Namun demikian, Marlis menilai bahwa dalam perkembangannya, implementasi Pokir di berbagai daerah mulai mengalami pergeseran yang cukup mengkhawatirkan.
“Kita harus jujur mengatakan bahwa di lapangan muncul persepsi yang semakin kuat bahwa Pokir telah bergeser dari instrumen perjuangan aspirasi rakyat menjadi instrumen politik dan bahkan ladang bisnis bagi sebagian oknum. Tidak sedikit yang melihat Pokir sebagai cara untuk mengembalikan biaya politik yang telah dikeluarkan saat pemilu,” ujar Marlis.
Menurutnya, tingginya biaya politik dalam kontestasi pemilihan legislatif sering kali mendorong sebagian pihak untuk memandang jabatan politik sebagai investasi yang harus menghasilkan pengembalian modal. Kondisi ini berpotensi melahirkan praktik-praktik yang menjauh dari tujuan awal keberadaan Pokir.
Evaluasi Menyeluruh
Marlis menegaskan bahwa kritik terhadap implementasi Pokir bukan berarti menolak fungsi representasi DPRD. Sebaliknya, evaluasi diperlukan agar mekanisme tersebut kembali kepada esensi dasarnya, yaitu memperjuangkan kepentingan masyarakat secara transparan dan akuntabel.
“Kalau Pokir masih dianggap penting, maka mekanismenya harus diperbaiki secara menyeluruh. Harus ada transparansi, pengawasan yang ketat, dan jaminan bahwa setiap usulan benar-benar berasal dari kebutuhan masyarakat, bukan kepentingan kelompok tertentu,” tegasnya.
Ia bahkan mengemukakan pandangan bahwa apabila berbagai penyimpangan dan distorsi tidak dapat diperbaiki, pemerintah dan pembentuk undang-undang perlu mempertimbangkan opsi yang lebih mendasar.

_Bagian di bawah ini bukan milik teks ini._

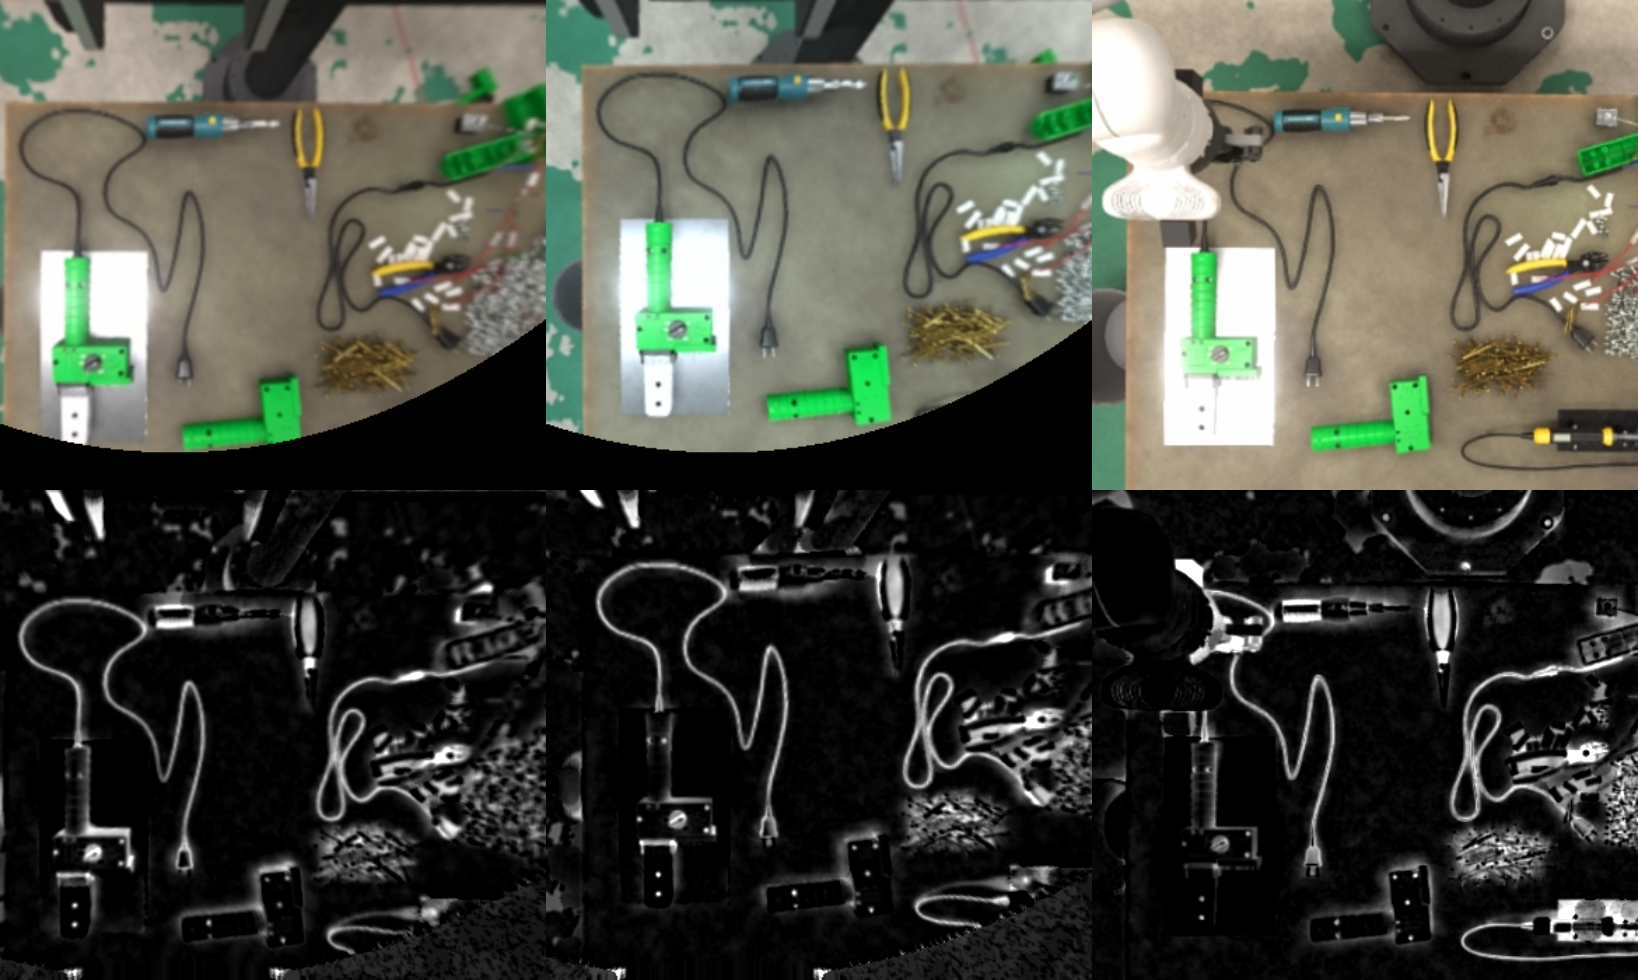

“Jika keberadaan Pokir justru lebih banyak menimbulkan persoalan, membuka ruang konflik kepentingan, serta berpotensi menjadi pemborosan keuangan negara, maka sudah saatnya dilakukan kajian serius apakah mekanisme ini perlu dikembalikan ke norma aslinya atau bahkan dihapuskan sama sekali. Dana pembangunan seharusnya disalurkan melalui sistem perencanaan yang objektif, terukur, dan berbasis kebutuhan masyarakat,” katanya.
Menjaga Integritas Keuangan Negara
Dalam perspektif tata kelola pemerintahan modern, lanjut Marlis, setiap rupiah anggaran negara harus memberikan manfaat sebesar-besarnya bagi masyarakat. Oleh karena itu, seluruh instrumen pembangunan, termasuk Pokir, harus dievaluasi secara berkala agar tetap selaras dengan prinsip efisiensi, akuntabilitas, dan keadilan.
Penelitian yang dilakukan Fajar Rochadi diharapkan dapat memberikan kontribusi akademis dalam memperkaya diskursus mengenai reformasi tata kelola pembangunan daerah di Indonesia, sekaligus menjadi bahan refleksi bagi pemerintah, DPRD, akademisi, dan masyarakat dalam memperkuat kualitas demokrasi lokal.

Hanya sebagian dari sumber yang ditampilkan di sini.